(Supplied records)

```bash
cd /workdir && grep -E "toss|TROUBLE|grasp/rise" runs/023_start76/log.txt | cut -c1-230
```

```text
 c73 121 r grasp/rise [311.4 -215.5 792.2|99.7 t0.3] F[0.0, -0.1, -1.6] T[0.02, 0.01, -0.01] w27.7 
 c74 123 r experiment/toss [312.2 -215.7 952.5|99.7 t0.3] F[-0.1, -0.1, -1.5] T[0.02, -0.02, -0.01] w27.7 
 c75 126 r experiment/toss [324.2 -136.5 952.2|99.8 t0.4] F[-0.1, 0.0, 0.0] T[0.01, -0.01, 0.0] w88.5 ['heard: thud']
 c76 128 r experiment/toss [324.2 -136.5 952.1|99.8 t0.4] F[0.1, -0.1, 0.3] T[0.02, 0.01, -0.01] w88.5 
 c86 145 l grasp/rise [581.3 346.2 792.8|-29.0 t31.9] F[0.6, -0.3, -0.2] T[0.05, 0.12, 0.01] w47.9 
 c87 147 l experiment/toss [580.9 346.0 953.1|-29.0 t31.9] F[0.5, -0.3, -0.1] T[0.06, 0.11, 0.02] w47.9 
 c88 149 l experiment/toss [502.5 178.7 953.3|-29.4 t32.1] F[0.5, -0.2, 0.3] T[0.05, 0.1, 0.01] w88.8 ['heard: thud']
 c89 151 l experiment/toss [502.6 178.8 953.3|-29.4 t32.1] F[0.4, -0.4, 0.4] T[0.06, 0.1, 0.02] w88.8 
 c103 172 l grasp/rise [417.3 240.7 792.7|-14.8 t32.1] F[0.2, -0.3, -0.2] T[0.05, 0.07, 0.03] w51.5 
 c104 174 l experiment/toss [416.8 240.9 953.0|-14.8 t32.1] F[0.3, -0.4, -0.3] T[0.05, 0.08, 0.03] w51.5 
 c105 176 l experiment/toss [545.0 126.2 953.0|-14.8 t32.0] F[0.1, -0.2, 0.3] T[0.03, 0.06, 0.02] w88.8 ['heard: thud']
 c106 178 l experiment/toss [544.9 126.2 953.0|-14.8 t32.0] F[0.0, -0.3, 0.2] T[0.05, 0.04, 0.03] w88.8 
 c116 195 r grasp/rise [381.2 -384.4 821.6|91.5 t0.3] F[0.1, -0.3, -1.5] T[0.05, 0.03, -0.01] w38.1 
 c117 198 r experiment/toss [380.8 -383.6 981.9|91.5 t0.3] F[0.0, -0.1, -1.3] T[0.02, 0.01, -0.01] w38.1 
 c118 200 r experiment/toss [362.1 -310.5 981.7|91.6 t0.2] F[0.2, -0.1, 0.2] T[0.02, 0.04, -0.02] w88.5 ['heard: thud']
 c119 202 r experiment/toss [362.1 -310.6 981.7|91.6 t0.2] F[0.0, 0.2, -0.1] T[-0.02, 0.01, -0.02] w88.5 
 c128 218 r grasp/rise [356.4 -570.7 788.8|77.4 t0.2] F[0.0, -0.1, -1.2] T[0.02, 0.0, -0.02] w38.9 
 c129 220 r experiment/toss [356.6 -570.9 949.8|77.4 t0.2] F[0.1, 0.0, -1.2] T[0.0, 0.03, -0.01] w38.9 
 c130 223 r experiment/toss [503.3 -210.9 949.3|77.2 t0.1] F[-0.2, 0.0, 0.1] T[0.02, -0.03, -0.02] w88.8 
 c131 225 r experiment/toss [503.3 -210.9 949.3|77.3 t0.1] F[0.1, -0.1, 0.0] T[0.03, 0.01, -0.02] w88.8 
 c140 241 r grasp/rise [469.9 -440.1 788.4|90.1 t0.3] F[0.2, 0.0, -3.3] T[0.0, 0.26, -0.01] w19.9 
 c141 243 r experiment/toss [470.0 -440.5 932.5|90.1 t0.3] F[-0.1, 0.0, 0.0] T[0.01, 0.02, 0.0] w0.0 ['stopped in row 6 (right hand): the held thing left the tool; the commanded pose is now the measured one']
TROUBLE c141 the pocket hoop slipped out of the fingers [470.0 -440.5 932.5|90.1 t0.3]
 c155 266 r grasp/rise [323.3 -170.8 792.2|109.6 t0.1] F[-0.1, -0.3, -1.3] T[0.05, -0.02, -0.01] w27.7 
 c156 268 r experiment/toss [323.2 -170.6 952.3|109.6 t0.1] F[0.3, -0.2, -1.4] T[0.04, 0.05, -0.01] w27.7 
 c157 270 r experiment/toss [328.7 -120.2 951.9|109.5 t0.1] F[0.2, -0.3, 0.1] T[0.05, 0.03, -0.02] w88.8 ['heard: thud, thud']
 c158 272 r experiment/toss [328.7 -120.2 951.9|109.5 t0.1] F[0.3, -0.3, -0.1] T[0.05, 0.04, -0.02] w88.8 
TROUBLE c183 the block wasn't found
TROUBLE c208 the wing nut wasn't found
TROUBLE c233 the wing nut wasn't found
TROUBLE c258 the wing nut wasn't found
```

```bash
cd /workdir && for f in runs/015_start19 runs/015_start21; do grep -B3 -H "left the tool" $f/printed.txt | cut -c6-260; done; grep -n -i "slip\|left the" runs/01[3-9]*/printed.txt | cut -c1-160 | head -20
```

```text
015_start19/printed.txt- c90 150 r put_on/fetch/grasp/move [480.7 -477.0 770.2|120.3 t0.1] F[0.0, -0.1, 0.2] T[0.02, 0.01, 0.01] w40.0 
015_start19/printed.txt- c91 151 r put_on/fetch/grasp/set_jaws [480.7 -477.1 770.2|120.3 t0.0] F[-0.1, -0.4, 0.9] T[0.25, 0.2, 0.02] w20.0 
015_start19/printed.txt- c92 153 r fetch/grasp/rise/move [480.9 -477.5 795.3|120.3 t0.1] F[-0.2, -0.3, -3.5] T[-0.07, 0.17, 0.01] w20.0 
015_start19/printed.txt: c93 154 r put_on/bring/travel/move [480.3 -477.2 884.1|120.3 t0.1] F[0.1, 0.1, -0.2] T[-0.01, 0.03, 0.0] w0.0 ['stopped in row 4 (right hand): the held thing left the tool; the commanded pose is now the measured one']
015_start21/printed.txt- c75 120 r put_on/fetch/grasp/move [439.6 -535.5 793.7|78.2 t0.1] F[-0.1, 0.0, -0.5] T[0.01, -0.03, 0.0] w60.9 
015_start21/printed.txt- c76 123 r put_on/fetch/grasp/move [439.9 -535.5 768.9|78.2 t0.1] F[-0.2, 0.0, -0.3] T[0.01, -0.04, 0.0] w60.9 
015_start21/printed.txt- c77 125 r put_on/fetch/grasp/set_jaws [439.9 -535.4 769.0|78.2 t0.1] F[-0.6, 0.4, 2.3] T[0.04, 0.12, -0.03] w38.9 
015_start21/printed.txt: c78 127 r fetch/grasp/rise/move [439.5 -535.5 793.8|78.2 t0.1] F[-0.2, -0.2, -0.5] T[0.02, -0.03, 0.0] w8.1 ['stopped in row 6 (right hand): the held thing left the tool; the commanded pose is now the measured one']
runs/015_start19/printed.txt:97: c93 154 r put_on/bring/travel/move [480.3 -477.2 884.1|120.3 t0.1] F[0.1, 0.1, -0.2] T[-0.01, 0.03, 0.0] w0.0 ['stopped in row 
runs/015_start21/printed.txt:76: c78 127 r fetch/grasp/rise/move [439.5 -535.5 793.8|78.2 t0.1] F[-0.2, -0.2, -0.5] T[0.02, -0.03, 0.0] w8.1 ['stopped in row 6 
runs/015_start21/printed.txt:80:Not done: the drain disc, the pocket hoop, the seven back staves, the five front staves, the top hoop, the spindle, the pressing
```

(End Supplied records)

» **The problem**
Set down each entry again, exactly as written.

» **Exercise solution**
```bash
cd /workdir && grep -E "toss|TROUBLE|grasp/rise" runs/023_start76/log.txt | cut -c1-230
```

```text
 c73 121 r grasp/rise [311.4 -215.5 792.2|99.7 t0.3] F[0.0, -0.1, -1.6] T[0.02, 0.01, -0.01] w27.7 
 c74 123 r experiment/toss [312.2 -215.7 952.5|99.7 t0.3] F[-0.1, -0.1, -1.5] T[0.02, -0.02, -0.01] w27.7 
 c75 126 r experiment/toss [324.2 -136.5 952.2|99.8 t0.4] F[-0.1, 0.0, 0.0] T[0.01, -0.01, 0.0] w88.5 ['heard: thud']
 c76 128 r experiment/toss [324.2 -136.5 952.1|99.8 t0.4] F[0.1, -0.1, 0.3] T[0.02, 0.01, -0.01] w88.5 
 c86 145 l grasp/rise [581.3 346.2 792.8|-29.0 t31.9] F[0.6, -0.3, -0.2] T[0.05, 0.12, 0.01] w47.9 
 c87 147 l experiment/toss [580.9 346.0 953.1|-29.0 t31.9] F[0.5, -0.3, -0.1] T[0.06, 0.11, 0.02] w47.9 
 c88 149 l experiment/toss [502.5 178.7 953.3|-29.4 t32.1] F[0.5, -0.2, 0.3] T[0.05, 0.1, 0.01] w88.8 ['heard: thud']
 c89 151 l experiment/toss [502.6 178.8 953.3|-29.4 t32.1] F[0.4, -0.4, 0.4] T[0.06, 0.1, 0.02] w88.8 
 c103 172 l grasp/rise [417.3 240.7 792.7|-14.8 t32.1] F[0.2, -0.3, -0.2] T[0.05, 0.07, 0.03] w51.5 
 c104 174 l experiment/toss [416.8 240.9 953.0|-14.8 t32.1] F[0.3, -0.4, -0.3] T[0.05, 0.08, 0.03] w51.5 
 c105 176 l experiment/toss [545.0 126.2 953.0|-14.8 t32.0] F[0.1, -0.2, 0.3] T[0.03, 0.06, 0.02] w88.8 ['heard: thud']
 c106 178 l experiment/toss [544.9 126.2 953.0|-14.8 t32.0] F[0.0, -0.3, 0.2] T[0.05, 0.04, 0.03] w88.8 
 c116 195 r grasp/rise [381.2 -384.4 821.6|91.5 t0.3] F[0.1, -0.3, -1.5] T[0.05, 0.03, -0.01] w38.1 
 c117 198 r experiment/toss [380.8 -383.6 981.9|91.5 t0.3] F[0.0, -0.1, -1.3] T[0.02, 0.01, -0.01] w38.1 
 c118 200 r experiment/toss [362.1 -310.5 981.7|91.6 t0.2] F[0.2, -0.1, 0.2] T[0.02, 0.04, -0.02] w88.5 ['heard: thud']
 c119 202 r experiment/toss [362.1 -310.6 981.7|91.6 t0.2] F[0.0, 0.2, -0.1] T[-0.02, 0.01, -0.02] w88.5 
 c128 218 r grasp/rise [356.4 -570.7 788.8|77.4 t0.2] F[0.0, -0.1, -1.2] T[0.02, 0.0, -0.02] w38.9 
 c129 220 r experiment/toss [356.6 -570.9 949.8|77.4 t0.2] F[0.1, 0.0, -1.2] T[0.0, 0.03, -0.01] w38.9 
 c130 223 r experiment/toss [503.3 -210.9 949.3|77.2 t0.1] F[-0.2, 0.0, 0.1] T[0.02, -0.03, -0.02] w88.8 
 c131 225 r experiment/toss [503.3 -210.9 949.3|77.3 t0.1] F[0.1, -0.1, 0.0] T[0.03, 0.01, -0.02] w88.8 
 c140 241 r grasp/rise [469.9 -440.1 788.4|90.1 t0.3] F[0.2, 0.0, -3.3] T[0.0, 0.26, -0.01] w19.9 
 c141 243 r experiment/toss [470.0 -440.5 932.5|90.1 t0.3] F[-0.1, 0.0, 0.0] T[0.01, 0.02, 0.0] w0.0 ['stopped in row 6 (right hand): the held thing left the tool; the commanded pose is now the measured one']
TROUBLE c141 the pocket hoop slipped out of the fingers [470.0 -440.5 932.5|90.1 t0.3]
 c155 266 r grasp/rise [323.3 -170.8 792.2|109.6 t0.1] F[-0.1, -0.3, -1.3] T[0.05, -0.02, -0.01] w27.7 
 c156 268 r experiment/toss [323.2 -170.6 952.3|109.6 t0.1] F[0.3, -0.2, -1.4] T[0.04, 0.05, -0.01] w27.7 
 c157 270 r experiment/toss [328.7 -120.2 951.9|109.5 t0.1] F[0.2, -0.3, 0.1] T[0.05, 0.03, -0.02] w88.8 ['heard: thud, thud']
 c158 272 r experiment/toss [328.7 -120.2 951.9|109.5 t0.1] F[0.3, -0.3, -0.1] T[0.05, 0.04, -0.02] w88.8 
TROUBLE c183 the block wasn't found
TROUBLE c208 the wing nut wasn't found
TROUBLE c233 the wing nut wasn't found
TROUBLE c258 the wing nut wasn't found
```

```bash
cd /workdir && for f in runs/015_start19 runs/015_start21; do grep -B3 -H "left the tool" $f/printed.txt | cut -c6-260; done; grep -n -i "slip\|left the" runs/01[3-9]*/printed.txt | cut -c1-160 | head -20
```

```text
015_start19/printed.txt- c90 150 r put_on/fetch/grasp/move [480.7 -477.0 770.2|120.3 t0.1] F[0.0, -0.1, 0.2] T[0.02, 0.01, 0.01] w40.0 
015_start19/printed.txt- c91 151 r put_on/fetch/grasp/set_jaws [480.7 -477.1 770.2|120.3 t0.0] F[-0.1, -0.4, 0.9] T[0.25, 0.2, 0.02] w20.0 
015_start19/printed.txt- c92 153 r fetch/grasp/rise/move [480.9 -477.5 795.3|120.3 t0.1] F[-0.2, -0.3, -3.5] T[-0.07, 0.17, 0.01] w20.0 
015_start19/printed.txt: c93 154 r put_on/bring/travel/move [480.3 -477.2 884.1|120.3 t0.1] F[0.1, 0.1, -0.2] T[-0.01, 0.03, 0.0] w0.0 ['stopped in row 4 (right hand): the held thing left the tool; the commanded pose is now the measured one']
015_start21/printed.txt- c75 120 r put_on/fetch/grasp/move [439.6 -535.5 793.7|78.2 t0.1] F[-0.1, 0.0, -0.5] T[0.01, -0.03, 0.0] w60.9 
015_start21/printed.txt- c76 123 r put_on/fetch/grasp/move [439.9 -535.5 768.9|78.2 t0.1] F[-0.2, 0.0, -0.3] T[0.01, -0.04, 0.0] w60.9 
015_start21/printed.txt- c77 125 r put_on/fetch/grasp/set_jaws [439.9 -535.4 769.0|78.2 t0.1] F[-0.6, 0.4, 2.3] T[0.04, 0.12, -0.03] w38.9 
015_start21/printed.txt: c78 127 r fetch/grasp/rise/move [439.5 -535.5 793.8|78.2 t0.1] F[-0.2, -0.2, -0.5] T[0.02, -0.03, 0.0] w8.1 ['stopped in row 6 (right hand): the held thing left the tool; the commanded pose is now the measured one']
runs/015_start19/printed.txt:97: c93 154 r put_on/bring/travel/move [480.3 -477.2 884.1|120.3 t0.1] F[0.1, 0.1, -0.2] T[-0.01, 0.03, 0.0] w0.0 ['stopped in row 
runs/015_start21/printed.txt:76: c78 127 r fetch/grasp/rise/move [439.5 -535.5 793.8|78.2 t0.1] F[-0.2, -0.2, -0.5] T[0.02, -0.03, 0.0] w8.1 ['stopped in row 6 
runs/015_start21/printed.txt:80:Not done: the drain disc, the pocket hoop, the seven back staves, the five front staves, the top hoop, the spindle, the pressing
```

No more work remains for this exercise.